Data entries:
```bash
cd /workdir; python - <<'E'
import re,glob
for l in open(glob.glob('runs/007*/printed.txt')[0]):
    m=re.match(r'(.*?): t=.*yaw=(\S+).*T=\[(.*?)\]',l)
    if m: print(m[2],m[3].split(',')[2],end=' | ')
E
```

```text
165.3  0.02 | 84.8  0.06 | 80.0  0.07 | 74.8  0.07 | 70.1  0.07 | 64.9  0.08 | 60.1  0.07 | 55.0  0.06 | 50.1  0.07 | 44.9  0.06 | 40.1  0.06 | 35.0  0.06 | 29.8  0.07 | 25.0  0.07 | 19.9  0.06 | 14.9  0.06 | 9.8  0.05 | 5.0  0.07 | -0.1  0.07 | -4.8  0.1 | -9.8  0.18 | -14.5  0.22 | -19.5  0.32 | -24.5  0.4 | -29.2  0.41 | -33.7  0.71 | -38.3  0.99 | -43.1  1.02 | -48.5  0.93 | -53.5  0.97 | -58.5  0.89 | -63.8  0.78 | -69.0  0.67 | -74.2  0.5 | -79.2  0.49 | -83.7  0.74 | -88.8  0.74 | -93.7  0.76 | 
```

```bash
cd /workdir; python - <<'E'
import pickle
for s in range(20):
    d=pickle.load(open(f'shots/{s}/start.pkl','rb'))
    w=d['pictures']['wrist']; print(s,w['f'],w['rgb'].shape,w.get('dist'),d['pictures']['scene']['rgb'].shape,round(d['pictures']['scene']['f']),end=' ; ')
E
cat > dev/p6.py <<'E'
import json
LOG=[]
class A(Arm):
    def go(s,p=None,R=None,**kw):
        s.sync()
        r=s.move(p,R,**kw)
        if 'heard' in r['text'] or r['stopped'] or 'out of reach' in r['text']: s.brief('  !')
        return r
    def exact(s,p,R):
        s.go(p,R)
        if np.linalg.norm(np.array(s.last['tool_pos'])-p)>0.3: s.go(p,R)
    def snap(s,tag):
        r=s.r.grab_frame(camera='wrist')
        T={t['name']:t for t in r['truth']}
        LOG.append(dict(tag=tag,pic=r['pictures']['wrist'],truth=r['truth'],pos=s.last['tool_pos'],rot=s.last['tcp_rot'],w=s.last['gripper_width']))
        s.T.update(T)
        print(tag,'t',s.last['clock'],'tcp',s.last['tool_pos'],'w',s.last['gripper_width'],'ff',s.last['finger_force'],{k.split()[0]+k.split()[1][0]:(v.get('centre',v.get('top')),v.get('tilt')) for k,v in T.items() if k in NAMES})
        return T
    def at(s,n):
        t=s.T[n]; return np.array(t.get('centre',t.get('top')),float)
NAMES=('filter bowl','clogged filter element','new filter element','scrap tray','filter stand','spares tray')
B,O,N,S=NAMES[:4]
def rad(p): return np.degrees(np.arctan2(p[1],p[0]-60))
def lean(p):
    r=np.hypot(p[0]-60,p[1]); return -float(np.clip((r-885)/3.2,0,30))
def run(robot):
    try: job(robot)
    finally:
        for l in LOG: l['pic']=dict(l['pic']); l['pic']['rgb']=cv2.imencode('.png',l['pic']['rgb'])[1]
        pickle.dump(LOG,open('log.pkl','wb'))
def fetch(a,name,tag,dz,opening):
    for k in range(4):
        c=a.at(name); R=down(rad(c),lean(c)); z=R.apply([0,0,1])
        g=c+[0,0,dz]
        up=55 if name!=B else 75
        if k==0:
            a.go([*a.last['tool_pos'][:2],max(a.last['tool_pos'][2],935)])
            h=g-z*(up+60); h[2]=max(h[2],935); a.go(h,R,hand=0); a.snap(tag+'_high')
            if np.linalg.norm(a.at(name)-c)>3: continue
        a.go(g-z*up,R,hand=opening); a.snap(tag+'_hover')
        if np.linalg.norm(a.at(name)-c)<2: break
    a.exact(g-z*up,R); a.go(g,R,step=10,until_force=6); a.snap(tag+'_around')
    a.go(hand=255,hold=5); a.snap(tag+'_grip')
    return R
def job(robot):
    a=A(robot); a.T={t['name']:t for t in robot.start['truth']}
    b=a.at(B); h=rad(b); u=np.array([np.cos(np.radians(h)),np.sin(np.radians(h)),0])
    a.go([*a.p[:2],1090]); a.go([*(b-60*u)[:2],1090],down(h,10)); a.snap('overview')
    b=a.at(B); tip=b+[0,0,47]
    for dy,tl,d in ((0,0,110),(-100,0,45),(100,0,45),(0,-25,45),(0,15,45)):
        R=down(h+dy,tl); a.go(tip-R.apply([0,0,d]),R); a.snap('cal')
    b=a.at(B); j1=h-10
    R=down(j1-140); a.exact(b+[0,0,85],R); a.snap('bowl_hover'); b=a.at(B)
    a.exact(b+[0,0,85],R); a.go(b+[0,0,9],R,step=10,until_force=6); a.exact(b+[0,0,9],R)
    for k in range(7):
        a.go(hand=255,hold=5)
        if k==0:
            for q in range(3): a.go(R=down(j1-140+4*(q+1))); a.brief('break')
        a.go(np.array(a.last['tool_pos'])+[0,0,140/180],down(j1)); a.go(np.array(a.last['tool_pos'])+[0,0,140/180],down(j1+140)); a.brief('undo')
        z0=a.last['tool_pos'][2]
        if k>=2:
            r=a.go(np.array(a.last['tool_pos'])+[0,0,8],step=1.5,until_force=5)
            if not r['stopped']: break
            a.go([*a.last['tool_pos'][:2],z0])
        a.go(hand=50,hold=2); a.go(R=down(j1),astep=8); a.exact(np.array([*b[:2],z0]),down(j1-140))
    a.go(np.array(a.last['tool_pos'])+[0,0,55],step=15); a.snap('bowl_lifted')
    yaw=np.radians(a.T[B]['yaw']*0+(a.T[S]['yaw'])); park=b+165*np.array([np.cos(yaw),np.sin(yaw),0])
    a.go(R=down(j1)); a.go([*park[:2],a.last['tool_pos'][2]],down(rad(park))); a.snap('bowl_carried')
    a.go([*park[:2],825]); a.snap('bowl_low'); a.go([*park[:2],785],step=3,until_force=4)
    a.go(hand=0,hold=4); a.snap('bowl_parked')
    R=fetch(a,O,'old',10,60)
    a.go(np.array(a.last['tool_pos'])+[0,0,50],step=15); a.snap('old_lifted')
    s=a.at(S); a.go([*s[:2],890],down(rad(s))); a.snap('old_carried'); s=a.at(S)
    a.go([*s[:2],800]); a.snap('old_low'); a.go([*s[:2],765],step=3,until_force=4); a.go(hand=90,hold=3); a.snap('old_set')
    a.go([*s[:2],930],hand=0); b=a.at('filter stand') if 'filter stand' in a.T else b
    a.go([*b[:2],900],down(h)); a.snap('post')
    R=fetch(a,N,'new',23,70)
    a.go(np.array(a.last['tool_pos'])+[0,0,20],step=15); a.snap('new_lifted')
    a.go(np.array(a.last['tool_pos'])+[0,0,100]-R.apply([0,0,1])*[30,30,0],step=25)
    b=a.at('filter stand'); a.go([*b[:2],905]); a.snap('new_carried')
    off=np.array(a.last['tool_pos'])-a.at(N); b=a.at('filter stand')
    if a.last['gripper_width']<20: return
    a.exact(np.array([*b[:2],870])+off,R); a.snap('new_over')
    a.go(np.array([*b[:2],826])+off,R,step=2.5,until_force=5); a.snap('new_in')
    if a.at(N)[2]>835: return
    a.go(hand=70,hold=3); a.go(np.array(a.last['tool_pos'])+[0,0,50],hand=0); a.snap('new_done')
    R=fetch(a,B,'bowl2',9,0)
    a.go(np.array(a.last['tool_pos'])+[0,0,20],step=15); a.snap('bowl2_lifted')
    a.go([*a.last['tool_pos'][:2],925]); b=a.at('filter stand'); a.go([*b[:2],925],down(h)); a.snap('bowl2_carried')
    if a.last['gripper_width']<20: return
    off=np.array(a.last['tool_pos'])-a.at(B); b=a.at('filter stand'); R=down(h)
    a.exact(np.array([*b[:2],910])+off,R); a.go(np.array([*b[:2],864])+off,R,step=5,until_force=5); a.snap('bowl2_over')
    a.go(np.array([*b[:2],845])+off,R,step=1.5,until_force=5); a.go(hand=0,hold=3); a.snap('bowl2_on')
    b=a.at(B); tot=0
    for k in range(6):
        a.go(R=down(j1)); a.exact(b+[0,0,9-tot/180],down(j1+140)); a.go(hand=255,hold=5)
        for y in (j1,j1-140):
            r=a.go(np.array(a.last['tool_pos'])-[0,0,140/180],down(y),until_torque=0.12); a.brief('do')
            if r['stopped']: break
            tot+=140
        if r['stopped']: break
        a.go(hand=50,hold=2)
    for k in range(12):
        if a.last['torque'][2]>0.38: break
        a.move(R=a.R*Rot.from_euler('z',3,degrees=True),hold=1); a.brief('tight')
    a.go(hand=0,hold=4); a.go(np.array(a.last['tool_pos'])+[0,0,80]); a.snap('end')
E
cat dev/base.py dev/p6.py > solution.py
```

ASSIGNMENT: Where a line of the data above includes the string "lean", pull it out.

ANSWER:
def lean(p):
        c=a.at(name); R=down(rad(c),lean(c)); z=R.apply([0,0,1])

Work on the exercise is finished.